It’s not every day that a NASCAR team owner publicly apologizes for an error he made, especially in a large forum such as Twitter.
But give BK Racing minority owner Anthony Marlowe credit for making a classy move at righting his wrong by offering exclusively to MotorSportsTalk a heartfelt apology and explanation for his inadvertent actions.
First, the back story:
Marlowe inadvertently tweeted congratulations Tuesday night to his young driver, Cole Whitt, for accepting a ride for 2015 with Front Row Motorsports, replacing David Ragan, who had been in that ride the past three seasons.

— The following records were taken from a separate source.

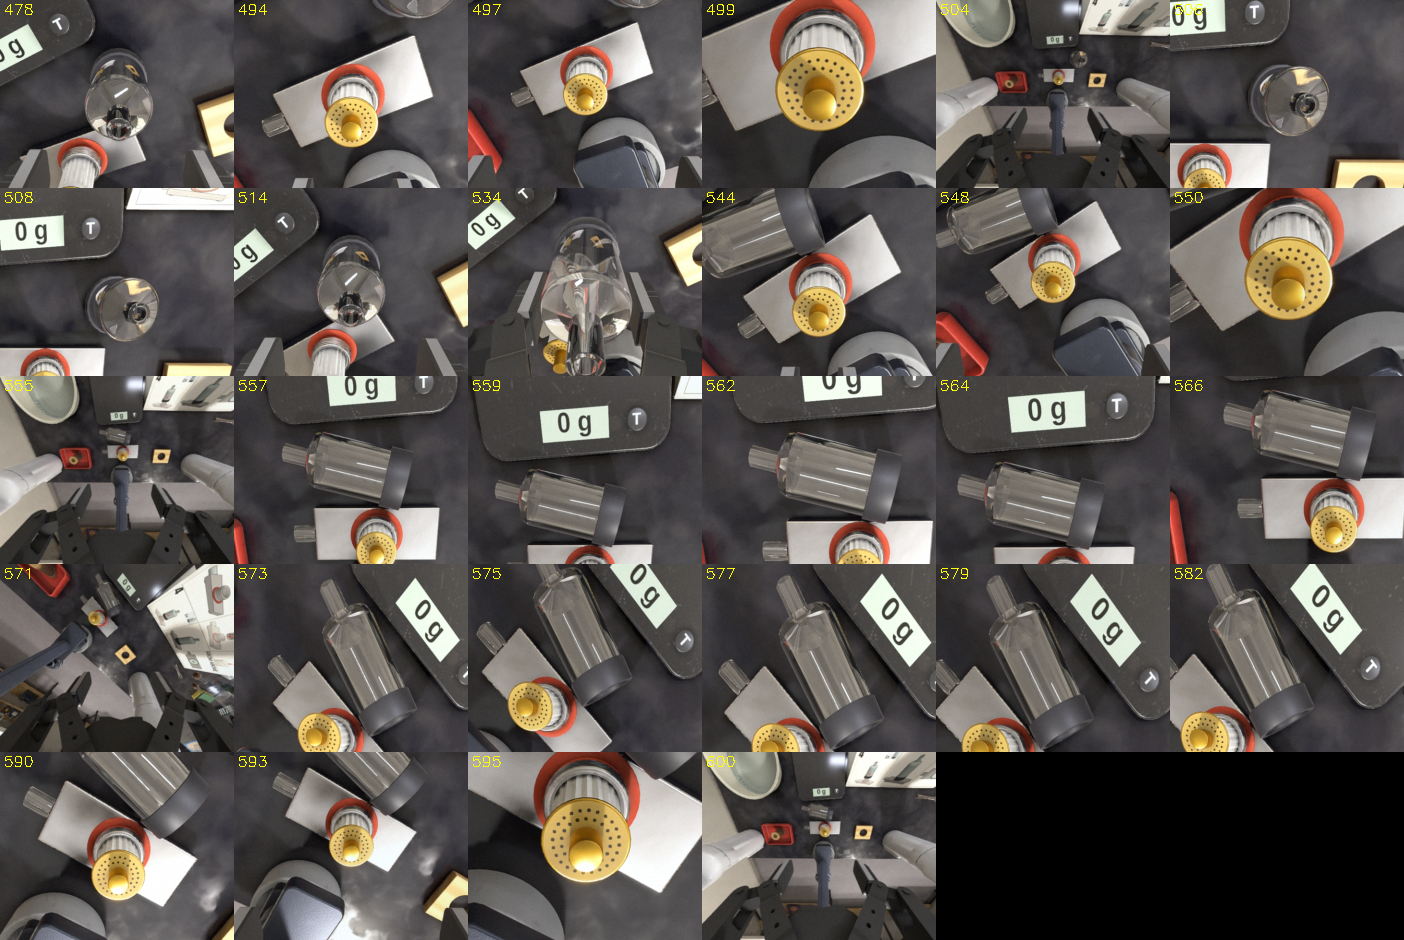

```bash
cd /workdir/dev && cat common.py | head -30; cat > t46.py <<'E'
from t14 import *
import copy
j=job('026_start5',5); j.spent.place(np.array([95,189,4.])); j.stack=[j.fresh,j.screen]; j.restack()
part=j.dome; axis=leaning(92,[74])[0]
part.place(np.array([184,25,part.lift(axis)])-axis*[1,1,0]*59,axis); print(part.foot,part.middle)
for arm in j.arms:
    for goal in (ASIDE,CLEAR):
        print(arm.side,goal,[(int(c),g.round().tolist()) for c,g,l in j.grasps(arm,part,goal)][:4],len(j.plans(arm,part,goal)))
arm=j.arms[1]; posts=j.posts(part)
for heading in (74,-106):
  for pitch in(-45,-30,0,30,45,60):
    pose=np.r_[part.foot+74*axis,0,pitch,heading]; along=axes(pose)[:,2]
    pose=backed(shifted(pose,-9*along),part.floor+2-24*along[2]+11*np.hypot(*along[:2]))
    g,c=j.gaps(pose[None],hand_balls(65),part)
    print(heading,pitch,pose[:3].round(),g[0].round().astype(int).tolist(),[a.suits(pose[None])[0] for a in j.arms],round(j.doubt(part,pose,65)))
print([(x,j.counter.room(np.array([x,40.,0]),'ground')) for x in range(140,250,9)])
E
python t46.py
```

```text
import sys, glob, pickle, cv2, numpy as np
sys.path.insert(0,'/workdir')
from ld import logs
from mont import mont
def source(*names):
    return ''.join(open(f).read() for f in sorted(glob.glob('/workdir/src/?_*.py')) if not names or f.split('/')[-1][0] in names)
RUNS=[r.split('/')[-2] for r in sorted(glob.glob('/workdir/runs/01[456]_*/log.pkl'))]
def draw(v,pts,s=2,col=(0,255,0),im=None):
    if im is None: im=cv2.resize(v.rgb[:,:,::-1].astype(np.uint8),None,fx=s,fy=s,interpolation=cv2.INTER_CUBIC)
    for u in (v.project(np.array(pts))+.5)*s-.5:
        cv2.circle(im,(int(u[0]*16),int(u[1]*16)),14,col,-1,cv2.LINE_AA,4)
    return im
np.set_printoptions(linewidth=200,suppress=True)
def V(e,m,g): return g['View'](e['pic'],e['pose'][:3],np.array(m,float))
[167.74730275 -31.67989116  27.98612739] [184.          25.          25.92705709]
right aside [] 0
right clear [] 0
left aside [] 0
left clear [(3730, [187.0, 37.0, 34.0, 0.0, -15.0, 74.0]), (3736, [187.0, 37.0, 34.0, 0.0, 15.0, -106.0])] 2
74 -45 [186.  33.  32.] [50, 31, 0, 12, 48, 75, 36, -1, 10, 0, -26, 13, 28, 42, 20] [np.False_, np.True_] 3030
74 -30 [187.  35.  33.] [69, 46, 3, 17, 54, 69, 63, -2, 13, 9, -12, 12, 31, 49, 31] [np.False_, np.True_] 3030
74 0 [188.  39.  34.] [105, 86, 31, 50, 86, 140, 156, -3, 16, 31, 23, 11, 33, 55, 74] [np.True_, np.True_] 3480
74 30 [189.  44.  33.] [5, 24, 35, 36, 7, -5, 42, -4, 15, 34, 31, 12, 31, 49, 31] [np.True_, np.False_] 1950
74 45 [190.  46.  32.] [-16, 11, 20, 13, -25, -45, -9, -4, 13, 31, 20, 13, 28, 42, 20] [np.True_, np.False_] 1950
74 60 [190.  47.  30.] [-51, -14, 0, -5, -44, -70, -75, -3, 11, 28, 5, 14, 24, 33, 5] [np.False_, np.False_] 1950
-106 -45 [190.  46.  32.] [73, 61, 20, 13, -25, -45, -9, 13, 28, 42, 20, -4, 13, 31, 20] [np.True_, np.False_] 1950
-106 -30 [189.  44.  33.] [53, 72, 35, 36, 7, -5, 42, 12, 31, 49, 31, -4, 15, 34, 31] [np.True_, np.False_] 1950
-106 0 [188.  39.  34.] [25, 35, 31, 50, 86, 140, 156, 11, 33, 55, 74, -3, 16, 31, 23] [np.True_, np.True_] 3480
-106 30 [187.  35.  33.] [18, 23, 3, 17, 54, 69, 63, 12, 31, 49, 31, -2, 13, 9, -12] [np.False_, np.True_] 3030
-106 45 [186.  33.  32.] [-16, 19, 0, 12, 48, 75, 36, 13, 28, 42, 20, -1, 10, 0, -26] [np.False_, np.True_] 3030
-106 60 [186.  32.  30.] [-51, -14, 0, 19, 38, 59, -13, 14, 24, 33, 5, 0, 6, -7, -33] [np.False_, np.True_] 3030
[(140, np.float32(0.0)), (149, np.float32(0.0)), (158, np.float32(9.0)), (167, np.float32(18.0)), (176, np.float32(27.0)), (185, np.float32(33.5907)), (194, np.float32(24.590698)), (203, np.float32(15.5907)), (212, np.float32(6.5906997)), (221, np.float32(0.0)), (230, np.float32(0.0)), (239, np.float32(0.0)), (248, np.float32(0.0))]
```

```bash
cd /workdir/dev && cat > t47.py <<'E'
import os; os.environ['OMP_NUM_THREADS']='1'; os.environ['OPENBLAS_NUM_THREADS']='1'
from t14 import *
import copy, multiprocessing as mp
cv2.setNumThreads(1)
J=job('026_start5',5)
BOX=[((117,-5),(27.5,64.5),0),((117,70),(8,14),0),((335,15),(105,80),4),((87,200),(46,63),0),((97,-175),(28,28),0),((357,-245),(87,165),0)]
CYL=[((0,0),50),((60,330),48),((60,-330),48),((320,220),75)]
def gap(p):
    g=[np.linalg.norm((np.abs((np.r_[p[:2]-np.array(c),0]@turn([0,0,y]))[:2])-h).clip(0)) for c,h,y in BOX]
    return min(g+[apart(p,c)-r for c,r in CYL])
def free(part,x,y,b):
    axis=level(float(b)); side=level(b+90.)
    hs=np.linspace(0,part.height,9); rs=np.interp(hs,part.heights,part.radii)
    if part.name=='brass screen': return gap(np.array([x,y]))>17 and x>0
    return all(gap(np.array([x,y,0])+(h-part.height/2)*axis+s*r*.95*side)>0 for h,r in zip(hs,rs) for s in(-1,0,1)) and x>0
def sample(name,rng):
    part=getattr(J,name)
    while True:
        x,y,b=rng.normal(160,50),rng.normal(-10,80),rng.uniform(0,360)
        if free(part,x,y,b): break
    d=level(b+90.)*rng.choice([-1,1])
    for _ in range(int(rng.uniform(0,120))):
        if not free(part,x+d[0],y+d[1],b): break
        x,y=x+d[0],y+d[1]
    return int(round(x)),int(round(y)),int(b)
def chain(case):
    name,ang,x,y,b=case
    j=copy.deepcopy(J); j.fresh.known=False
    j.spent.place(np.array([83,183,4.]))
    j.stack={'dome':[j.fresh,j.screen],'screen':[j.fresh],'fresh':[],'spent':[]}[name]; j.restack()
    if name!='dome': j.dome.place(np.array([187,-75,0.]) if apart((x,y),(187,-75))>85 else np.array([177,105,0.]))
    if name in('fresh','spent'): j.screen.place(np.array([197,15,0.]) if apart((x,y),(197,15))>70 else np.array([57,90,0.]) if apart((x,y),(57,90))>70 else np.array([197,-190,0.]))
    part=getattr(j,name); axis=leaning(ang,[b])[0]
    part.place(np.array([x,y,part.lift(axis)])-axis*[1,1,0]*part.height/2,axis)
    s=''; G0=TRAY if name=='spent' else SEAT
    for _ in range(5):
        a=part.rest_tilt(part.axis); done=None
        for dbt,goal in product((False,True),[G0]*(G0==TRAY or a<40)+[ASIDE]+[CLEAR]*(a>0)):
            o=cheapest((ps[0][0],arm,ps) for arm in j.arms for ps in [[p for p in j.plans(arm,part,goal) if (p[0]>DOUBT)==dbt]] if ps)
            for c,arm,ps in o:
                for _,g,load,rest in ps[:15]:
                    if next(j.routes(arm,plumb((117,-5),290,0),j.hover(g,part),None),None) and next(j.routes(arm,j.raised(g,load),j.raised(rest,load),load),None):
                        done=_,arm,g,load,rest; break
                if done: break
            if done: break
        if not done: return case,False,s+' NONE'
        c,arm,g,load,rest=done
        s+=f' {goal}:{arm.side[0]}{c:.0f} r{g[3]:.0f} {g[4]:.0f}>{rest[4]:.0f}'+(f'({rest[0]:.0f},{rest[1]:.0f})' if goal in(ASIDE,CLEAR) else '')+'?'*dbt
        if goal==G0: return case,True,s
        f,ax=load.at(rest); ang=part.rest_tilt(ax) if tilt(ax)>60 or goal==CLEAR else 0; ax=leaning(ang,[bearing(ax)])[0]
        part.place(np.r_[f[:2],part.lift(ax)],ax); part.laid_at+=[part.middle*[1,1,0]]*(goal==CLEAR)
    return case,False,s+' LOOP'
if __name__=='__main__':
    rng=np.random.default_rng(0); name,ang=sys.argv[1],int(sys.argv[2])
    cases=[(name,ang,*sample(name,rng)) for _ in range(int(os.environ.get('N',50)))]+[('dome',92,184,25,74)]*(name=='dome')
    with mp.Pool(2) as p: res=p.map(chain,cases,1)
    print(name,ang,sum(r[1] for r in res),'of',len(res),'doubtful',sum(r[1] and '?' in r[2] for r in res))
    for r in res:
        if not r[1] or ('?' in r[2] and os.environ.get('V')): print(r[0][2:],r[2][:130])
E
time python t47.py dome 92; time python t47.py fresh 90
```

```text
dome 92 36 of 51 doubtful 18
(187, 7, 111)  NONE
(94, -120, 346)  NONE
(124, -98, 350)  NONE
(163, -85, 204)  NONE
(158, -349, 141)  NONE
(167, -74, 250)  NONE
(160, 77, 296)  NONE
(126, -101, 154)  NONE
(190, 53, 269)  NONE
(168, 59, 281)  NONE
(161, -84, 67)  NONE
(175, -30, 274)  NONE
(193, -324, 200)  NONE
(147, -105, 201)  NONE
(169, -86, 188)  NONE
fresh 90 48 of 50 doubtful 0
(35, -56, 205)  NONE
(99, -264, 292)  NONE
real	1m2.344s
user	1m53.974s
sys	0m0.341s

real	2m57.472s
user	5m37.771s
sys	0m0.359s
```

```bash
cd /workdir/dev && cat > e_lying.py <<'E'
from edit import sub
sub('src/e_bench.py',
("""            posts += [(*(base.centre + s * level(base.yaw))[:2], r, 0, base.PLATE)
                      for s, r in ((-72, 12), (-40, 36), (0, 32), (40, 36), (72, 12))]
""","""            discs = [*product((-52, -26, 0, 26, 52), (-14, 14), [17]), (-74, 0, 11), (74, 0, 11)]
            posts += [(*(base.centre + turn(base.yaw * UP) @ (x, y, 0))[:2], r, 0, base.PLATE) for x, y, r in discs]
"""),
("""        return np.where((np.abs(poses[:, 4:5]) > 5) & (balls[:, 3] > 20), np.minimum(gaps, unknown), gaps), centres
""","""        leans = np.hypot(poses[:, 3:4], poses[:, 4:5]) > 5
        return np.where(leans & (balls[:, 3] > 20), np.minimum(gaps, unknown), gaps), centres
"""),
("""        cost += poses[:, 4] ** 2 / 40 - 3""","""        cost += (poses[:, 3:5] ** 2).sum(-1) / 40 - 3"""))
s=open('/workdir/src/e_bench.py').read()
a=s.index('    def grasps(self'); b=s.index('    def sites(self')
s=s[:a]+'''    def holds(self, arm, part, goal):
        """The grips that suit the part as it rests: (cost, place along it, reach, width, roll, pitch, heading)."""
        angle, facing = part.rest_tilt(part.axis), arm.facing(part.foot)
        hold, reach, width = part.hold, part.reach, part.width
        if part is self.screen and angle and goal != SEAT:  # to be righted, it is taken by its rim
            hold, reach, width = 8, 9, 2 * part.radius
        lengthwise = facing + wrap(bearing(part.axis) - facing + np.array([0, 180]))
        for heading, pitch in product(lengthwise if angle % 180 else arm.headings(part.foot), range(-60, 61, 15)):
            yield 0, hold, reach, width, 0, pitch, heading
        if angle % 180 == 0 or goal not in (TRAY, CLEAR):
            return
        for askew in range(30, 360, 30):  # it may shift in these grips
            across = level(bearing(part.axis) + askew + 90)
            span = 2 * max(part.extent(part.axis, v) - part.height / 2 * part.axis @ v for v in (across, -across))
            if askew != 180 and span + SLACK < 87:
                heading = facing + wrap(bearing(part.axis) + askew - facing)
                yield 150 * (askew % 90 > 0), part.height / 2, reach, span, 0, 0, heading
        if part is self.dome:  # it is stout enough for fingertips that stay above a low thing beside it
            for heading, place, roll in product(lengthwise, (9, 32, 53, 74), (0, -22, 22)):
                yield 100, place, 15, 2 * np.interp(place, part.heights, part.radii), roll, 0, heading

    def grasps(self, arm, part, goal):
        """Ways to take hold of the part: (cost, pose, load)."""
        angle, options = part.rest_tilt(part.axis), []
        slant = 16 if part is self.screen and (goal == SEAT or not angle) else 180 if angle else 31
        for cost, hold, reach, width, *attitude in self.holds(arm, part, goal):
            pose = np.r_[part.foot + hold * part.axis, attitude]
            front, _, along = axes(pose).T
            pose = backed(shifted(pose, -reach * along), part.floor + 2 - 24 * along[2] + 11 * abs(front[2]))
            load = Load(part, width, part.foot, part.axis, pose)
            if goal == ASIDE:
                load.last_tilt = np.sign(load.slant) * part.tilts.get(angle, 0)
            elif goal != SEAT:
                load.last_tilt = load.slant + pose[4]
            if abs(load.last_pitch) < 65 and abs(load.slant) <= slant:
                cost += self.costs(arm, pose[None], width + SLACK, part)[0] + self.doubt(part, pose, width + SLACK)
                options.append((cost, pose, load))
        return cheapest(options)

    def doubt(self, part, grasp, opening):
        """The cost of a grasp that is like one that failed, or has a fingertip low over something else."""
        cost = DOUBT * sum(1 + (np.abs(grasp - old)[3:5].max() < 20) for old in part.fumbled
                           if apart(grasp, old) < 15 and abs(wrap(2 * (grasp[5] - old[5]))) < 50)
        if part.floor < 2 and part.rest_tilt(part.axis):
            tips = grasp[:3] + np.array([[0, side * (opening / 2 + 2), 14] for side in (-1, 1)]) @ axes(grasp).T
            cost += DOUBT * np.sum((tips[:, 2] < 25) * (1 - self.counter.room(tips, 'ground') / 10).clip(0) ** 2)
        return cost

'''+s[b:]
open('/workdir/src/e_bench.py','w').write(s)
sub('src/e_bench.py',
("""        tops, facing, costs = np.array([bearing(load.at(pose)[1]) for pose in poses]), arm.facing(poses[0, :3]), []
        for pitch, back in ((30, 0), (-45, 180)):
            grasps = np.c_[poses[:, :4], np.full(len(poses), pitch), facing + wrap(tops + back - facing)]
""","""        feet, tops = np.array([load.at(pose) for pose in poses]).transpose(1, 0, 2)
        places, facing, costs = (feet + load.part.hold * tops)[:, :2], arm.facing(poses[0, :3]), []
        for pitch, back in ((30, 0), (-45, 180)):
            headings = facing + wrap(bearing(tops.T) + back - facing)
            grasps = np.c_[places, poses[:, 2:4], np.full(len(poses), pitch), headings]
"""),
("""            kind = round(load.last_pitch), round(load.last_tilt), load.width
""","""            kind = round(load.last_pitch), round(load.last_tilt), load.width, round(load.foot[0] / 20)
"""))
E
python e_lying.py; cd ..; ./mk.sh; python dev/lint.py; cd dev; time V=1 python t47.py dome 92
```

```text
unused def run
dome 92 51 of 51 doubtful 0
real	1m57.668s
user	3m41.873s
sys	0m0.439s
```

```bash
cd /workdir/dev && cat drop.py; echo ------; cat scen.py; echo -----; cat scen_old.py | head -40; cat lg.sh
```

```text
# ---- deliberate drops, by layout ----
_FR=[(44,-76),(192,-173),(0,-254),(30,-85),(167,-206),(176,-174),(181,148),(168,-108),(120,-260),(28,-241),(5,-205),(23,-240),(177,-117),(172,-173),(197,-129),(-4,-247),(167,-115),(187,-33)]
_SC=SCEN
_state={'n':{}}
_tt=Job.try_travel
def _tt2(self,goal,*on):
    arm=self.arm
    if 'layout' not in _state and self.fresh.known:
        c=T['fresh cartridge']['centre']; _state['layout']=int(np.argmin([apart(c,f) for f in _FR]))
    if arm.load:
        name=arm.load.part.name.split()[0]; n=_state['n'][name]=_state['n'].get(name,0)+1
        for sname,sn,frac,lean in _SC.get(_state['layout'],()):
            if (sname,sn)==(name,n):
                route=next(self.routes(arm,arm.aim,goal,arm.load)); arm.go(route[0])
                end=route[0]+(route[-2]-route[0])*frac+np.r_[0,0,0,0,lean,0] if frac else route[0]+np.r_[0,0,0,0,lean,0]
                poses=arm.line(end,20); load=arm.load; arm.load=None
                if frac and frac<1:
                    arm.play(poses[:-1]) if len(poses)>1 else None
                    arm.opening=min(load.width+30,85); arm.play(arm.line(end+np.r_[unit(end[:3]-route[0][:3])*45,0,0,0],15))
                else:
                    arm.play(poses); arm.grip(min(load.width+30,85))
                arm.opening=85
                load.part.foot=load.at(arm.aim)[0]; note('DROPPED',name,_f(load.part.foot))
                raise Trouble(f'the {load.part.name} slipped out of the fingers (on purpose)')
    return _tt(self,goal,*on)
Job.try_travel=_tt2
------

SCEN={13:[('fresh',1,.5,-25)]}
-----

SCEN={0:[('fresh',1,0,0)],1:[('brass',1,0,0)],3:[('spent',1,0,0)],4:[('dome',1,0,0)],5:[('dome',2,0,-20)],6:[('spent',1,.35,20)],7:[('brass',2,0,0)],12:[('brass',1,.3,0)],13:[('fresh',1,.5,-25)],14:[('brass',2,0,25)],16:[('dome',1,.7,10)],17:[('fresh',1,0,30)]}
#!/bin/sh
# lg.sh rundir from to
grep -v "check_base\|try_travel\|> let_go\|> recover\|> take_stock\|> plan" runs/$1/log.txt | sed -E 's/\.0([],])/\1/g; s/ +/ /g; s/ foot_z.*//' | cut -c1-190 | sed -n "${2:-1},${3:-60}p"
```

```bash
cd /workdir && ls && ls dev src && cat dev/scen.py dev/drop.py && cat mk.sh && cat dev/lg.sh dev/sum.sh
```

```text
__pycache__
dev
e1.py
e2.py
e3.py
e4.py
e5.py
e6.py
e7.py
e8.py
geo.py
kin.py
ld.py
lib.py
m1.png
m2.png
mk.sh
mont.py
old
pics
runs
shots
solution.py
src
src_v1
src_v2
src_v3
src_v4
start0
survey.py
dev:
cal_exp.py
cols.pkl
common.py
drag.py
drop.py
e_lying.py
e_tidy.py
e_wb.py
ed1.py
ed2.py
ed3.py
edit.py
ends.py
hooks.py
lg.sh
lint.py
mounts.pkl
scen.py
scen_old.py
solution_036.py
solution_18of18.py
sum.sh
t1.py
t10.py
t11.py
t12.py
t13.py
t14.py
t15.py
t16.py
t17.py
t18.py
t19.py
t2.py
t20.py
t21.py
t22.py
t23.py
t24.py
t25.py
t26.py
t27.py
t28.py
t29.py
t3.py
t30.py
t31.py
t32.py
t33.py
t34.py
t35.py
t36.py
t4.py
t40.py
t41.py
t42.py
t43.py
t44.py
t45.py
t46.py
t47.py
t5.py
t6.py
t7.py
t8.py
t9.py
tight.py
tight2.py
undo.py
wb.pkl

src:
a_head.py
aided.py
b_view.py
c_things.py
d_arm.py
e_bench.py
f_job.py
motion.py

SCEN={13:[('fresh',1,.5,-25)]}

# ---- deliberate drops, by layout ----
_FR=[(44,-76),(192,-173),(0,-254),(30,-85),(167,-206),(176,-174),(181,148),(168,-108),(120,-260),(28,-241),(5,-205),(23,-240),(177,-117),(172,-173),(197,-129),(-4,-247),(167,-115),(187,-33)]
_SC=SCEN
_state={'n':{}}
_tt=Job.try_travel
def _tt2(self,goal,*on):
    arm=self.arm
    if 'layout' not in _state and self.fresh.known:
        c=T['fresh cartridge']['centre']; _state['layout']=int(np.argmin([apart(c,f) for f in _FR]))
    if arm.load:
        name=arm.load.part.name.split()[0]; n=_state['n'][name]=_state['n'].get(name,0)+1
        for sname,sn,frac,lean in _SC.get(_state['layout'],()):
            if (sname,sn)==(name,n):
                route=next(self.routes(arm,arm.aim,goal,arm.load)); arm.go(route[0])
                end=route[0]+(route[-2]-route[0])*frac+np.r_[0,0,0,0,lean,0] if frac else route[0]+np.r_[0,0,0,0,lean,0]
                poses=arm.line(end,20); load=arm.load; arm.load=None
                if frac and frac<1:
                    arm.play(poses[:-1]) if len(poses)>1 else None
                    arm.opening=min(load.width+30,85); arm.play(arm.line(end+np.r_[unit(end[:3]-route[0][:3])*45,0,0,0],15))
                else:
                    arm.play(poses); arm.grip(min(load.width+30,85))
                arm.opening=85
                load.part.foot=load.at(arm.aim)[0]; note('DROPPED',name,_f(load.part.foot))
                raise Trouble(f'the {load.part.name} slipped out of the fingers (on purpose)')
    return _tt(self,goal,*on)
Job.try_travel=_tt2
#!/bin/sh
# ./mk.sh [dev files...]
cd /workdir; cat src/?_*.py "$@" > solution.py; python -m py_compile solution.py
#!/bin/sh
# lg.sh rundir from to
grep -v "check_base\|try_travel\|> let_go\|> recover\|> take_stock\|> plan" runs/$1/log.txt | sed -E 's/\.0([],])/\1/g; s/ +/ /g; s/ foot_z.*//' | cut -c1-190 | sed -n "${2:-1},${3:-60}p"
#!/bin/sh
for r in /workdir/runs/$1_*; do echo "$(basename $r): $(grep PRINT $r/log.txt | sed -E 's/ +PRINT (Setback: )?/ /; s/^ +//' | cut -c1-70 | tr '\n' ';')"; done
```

Marlowe and Whitt had both joined BK Racing earlier this past season as minority investor and driver, respectively, after Swan Racing shut its doors less than 10 races into the 2014 campaign.
There was only one problem with Marlowe’s tweet, however: FRM issued media statements Wednesday that Whitt replacing Ragan was incorrect and that the organization fully expected the Unadilla, Georgia native back in the No. 34 Ford Fusion in 2015.
Here is Marlowe’s entire statement to MotorSportsTalk:
“I did not intend for it to make national news,” Marlowe said of his original tweet. “Aside from it being smart alecky, it was just a tweet congratulating a friend, and current supplier of driver services on his ride for next year.
“We could have had someone else drive the 26 car this year at BKR, but my new partners and I felt (Whitt) deserved a full season after his past NASCAR teams were not committed to him for the long term, along with his auspicious start to the 2014 season. That mission was accomplished.
“Additionally, we offered Cole (and it has been on the table since July) a multi-year option contract in the Cup series. Needless to say, I wish he would have stuck around and built this franchise with us over the years, but he obviously has and/or somehow created a better opportunity somewhere else.”
On David Ragan / The number:
“I should have left the number 34 out of it (the tweet). Although I am fairly confident based on my multiple sources that he (Whitt) is going to Front Row, not all of those sources have been so sure it is the 34 car.
“Regardless if time tells us any of this is true or not, I feel like I owe David Ragan an apology. He is a Cup winner and seemingly great guy. I sincerely regret him being pulled into this.”
What tipped me off (that Whitt was leaving):
“What tipped me off that Cole was going to Ford was Cole himself on the radio at the Texas Chase race. He said something along the lines of Front Row’s Ford’s being gnarly coming off the corner.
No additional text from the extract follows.